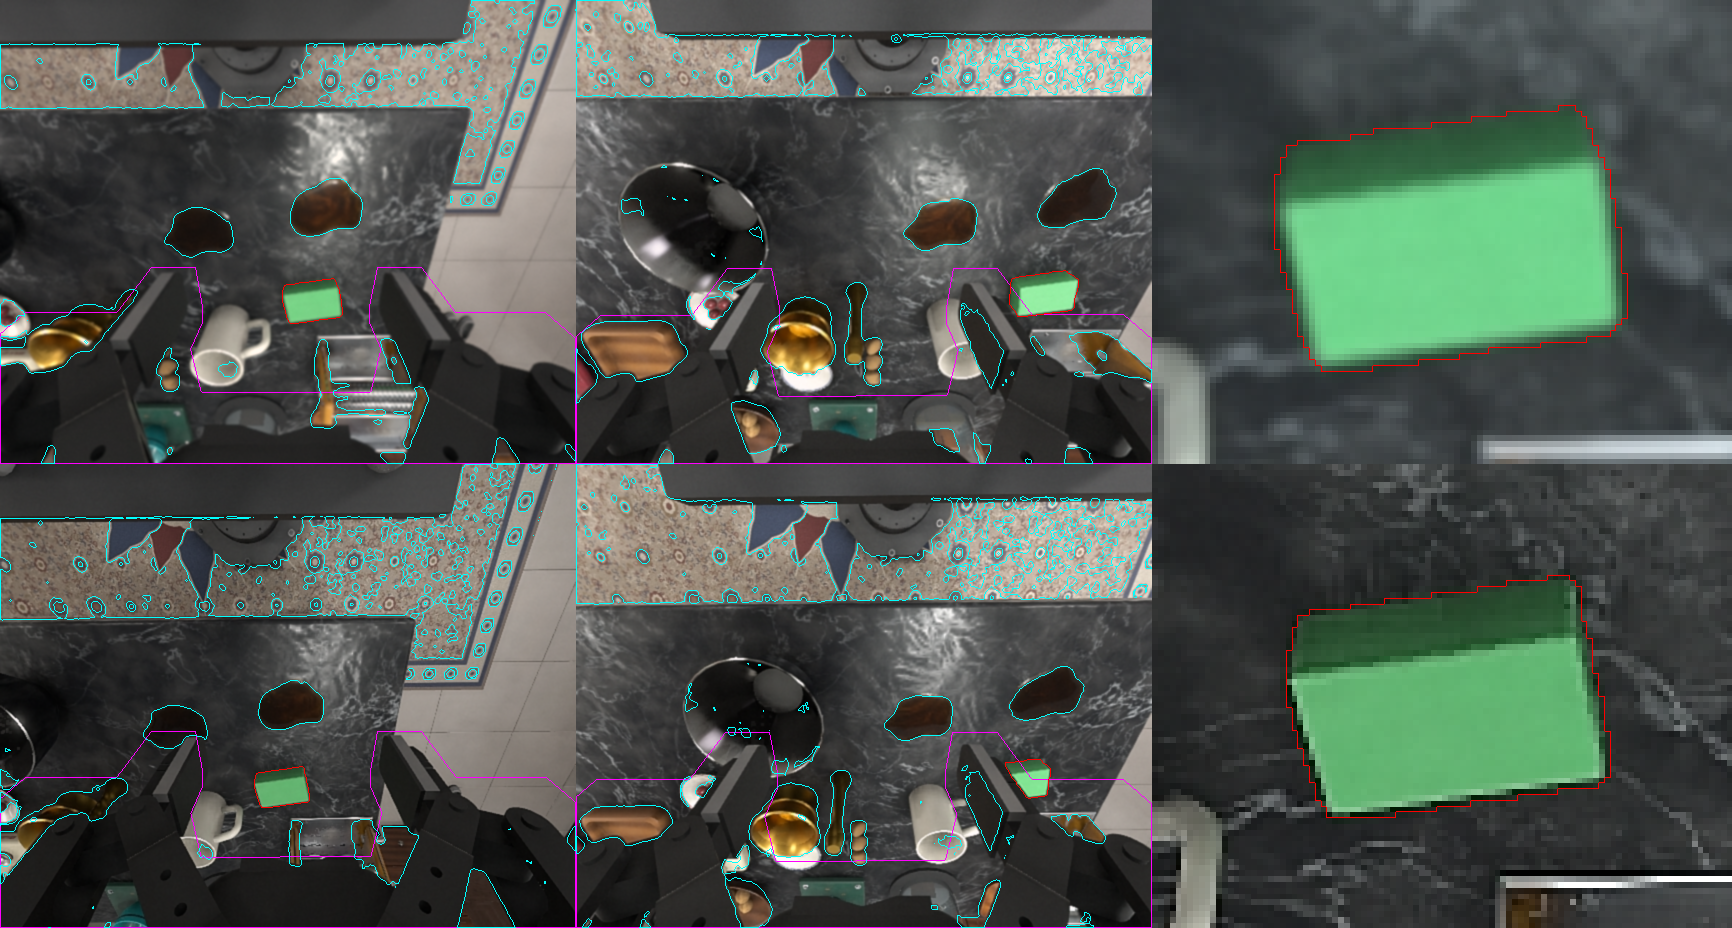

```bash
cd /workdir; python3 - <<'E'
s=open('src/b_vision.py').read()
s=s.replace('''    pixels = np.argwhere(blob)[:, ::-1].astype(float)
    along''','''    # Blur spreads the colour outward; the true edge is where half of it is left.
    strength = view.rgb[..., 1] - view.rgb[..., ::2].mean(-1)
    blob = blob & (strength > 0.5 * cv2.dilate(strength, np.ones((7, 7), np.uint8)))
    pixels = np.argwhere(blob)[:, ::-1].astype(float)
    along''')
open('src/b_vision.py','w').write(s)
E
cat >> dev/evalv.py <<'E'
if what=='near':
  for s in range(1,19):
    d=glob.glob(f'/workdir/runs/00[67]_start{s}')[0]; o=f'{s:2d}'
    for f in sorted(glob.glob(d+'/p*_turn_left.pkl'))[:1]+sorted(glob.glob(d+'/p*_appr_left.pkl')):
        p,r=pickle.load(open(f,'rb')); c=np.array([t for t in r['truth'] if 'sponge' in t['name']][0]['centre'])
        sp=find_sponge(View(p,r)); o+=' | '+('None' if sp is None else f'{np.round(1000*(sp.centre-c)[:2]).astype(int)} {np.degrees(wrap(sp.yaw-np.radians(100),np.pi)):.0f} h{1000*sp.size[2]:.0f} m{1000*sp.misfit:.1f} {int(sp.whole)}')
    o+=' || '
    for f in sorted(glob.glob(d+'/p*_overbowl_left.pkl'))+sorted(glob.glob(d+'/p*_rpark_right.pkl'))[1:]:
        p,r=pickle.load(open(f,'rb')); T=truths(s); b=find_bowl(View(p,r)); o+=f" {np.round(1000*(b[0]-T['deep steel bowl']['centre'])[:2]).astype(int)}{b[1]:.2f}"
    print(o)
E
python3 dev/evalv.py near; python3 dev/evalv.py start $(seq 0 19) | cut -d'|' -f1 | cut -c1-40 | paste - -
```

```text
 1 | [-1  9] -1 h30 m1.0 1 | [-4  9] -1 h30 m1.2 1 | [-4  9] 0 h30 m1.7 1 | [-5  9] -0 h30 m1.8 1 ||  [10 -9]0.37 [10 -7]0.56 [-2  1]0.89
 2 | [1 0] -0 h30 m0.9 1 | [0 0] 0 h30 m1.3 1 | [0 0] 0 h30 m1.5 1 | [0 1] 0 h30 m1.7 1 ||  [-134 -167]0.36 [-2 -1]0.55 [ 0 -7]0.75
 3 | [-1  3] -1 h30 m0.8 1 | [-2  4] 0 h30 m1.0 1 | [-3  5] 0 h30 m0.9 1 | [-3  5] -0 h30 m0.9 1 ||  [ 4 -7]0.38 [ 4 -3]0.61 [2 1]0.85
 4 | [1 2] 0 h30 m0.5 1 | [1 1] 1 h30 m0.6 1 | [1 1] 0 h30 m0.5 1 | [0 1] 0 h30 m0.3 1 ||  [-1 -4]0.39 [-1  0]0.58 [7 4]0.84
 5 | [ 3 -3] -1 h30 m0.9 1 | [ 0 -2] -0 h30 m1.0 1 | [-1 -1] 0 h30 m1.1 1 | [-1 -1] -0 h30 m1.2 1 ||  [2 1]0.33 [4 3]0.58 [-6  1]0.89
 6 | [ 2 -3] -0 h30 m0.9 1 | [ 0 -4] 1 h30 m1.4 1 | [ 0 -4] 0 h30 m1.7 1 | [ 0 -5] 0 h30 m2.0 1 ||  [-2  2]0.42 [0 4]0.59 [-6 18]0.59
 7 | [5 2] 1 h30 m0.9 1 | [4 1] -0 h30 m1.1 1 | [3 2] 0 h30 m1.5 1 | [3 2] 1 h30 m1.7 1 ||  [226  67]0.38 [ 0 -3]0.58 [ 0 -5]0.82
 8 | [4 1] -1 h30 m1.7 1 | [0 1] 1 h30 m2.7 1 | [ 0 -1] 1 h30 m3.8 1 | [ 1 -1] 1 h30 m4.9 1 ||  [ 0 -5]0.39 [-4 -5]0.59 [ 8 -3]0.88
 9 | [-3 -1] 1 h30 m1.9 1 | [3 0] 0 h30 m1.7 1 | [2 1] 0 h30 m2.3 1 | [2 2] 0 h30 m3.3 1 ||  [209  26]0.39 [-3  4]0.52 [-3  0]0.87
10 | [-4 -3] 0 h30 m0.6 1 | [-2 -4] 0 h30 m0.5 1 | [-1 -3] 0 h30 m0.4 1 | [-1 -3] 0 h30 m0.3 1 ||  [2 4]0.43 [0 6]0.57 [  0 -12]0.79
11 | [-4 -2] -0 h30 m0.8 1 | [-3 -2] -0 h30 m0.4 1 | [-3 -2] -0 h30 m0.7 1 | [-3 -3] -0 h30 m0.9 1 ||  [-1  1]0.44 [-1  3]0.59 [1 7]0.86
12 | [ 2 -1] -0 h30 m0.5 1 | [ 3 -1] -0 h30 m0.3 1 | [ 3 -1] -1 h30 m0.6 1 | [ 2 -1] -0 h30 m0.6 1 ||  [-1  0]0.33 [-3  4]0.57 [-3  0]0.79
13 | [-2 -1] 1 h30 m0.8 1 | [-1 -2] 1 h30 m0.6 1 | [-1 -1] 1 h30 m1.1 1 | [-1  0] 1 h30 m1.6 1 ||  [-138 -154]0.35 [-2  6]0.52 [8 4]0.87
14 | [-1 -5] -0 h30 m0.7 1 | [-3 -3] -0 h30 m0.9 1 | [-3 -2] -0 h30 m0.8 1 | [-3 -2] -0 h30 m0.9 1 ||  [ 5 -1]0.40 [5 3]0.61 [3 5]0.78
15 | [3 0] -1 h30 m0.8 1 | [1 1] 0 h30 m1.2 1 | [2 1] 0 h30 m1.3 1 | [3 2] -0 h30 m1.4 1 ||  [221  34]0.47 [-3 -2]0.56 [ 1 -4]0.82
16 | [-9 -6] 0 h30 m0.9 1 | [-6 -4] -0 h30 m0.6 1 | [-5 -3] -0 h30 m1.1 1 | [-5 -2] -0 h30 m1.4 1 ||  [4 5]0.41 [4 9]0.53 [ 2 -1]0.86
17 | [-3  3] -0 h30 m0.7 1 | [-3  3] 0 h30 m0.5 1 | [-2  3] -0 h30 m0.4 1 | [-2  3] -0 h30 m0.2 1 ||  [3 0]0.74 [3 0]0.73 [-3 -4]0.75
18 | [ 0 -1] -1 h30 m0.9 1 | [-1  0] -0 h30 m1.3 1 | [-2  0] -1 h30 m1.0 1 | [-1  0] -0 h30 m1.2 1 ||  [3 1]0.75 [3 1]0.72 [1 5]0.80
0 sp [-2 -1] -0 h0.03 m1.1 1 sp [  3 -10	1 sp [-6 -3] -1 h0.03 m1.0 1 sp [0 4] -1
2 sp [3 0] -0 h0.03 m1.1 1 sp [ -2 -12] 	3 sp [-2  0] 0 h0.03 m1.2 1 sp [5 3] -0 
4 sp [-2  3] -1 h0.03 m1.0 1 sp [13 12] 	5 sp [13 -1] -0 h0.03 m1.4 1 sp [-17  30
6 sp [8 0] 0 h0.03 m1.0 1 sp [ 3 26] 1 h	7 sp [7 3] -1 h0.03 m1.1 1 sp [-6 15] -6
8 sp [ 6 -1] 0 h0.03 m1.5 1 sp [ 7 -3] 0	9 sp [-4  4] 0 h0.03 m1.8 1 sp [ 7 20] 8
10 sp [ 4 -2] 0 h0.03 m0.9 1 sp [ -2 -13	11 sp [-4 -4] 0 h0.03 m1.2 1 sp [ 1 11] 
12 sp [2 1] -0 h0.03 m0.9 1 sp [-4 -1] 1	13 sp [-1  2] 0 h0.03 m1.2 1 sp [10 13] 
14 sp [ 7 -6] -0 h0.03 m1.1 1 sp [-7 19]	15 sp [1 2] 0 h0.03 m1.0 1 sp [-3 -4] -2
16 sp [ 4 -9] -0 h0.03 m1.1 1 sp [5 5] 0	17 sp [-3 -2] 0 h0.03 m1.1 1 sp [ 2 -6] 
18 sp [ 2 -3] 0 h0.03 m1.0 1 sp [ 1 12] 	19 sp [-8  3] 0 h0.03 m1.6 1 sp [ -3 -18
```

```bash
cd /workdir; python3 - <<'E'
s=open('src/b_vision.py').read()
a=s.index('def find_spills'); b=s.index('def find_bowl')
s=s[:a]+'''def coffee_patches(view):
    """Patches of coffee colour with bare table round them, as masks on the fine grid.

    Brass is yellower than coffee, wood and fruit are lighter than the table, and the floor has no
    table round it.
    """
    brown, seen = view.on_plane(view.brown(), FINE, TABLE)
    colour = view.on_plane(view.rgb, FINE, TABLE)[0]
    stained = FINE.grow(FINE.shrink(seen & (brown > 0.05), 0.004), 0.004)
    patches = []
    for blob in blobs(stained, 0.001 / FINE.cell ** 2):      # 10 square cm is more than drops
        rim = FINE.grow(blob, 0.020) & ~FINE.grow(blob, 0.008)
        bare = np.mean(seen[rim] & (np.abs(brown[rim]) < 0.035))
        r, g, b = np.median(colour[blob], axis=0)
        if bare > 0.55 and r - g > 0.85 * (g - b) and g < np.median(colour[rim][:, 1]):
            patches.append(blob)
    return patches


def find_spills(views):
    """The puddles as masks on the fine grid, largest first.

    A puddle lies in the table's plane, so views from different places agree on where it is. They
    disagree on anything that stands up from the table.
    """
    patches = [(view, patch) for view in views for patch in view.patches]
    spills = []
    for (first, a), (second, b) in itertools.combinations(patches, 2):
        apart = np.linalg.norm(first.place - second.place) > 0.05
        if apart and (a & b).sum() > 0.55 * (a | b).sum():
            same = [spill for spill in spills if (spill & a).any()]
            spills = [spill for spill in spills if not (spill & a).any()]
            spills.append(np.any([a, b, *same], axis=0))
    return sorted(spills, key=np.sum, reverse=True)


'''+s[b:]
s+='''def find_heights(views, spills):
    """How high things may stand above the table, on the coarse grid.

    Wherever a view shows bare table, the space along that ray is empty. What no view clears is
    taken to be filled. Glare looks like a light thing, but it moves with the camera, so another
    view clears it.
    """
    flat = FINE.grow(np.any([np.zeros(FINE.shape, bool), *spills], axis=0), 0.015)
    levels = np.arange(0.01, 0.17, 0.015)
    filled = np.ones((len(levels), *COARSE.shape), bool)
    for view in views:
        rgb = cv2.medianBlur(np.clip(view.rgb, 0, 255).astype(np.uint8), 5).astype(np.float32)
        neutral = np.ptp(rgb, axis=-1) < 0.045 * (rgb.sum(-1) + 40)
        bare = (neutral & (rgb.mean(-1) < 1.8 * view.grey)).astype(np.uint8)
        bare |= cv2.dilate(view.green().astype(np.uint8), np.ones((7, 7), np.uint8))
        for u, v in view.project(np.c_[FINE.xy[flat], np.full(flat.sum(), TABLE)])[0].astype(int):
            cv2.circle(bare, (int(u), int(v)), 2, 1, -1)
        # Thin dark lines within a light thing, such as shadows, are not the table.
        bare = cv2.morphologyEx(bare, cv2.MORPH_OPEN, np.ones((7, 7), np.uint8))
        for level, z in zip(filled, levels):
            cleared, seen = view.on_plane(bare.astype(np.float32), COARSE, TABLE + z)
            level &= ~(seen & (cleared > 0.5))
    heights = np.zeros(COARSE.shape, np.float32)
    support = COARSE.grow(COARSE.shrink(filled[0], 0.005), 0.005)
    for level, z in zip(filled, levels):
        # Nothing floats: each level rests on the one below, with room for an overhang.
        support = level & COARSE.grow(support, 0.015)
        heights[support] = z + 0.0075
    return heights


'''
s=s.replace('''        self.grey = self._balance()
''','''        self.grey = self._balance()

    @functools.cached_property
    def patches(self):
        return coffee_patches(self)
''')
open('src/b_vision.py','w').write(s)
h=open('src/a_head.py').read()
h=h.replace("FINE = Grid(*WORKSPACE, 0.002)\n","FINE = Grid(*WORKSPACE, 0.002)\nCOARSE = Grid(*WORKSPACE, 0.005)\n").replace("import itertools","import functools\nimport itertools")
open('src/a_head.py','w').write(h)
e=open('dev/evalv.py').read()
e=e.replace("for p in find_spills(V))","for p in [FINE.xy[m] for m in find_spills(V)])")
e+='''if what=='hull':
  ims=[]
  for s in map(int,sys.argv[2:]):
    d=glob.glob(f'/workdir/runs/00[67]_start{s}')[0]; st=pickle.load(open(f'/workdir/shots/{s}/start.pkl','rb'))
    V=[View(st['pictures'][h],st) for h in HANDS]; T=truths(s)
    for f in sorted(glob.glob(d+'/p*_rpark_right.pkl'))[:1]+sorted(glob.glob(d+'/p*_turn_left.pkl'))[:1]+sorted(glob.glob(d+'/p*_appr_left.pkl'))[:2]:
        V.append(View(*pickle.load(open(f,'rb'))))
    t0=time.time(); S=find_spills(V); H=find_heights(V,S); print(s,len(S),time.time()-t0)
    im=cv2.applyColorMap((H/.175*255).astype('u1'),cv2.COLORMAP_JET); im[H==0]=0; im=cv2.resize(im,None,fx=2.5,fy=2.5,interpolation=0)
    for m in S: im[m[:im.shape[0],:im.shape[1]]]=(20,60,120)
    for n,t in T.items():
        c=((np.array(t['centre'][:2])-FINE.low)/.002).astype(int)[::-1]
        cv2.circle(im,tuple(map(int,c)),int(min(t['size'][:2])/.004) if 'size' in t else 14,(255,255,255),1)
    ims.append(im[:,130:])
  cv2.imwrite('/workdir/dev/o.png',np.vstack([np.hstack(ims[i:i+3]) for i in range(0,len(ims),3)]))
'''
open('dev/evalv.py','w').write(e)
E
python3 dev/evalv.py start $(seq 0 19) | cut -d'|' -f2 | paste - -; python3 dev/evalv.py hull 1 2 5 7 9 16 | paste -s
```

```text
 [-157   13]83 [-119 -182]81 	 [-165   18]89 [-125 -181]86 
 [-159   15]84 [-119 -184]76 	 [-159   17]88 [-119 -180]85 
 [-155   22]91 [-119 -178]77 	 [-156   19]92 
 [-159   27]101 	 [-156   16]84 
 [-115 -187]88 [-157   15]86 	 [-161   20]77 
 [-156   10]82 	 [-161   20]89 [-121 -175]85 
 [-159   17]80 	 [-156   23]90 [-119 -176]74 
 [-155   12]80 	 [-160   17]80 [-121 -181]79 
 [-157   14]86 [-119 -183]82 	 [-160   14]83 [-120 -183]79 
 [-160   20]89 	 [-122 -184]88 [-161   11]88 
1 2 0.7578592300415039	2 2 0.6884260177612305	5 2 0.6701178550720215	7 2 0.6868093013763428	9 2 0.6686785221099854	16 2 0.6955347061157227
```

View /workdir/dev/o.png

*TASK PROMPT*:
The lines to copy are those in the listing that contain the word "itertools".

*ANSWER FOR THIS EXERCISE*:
    for (first, a), (second, b) in itertools.combinations(patches, 2):
h=h.replace("FINE = Grid(*WORKSPACE, 0.002)\n","FINE = Grid(*WORKSPACE, 0.002)\nCOARSE = Grid(*WORKSPACE, 0.005)\n").replace("import itertools","import functools\nimport itertools")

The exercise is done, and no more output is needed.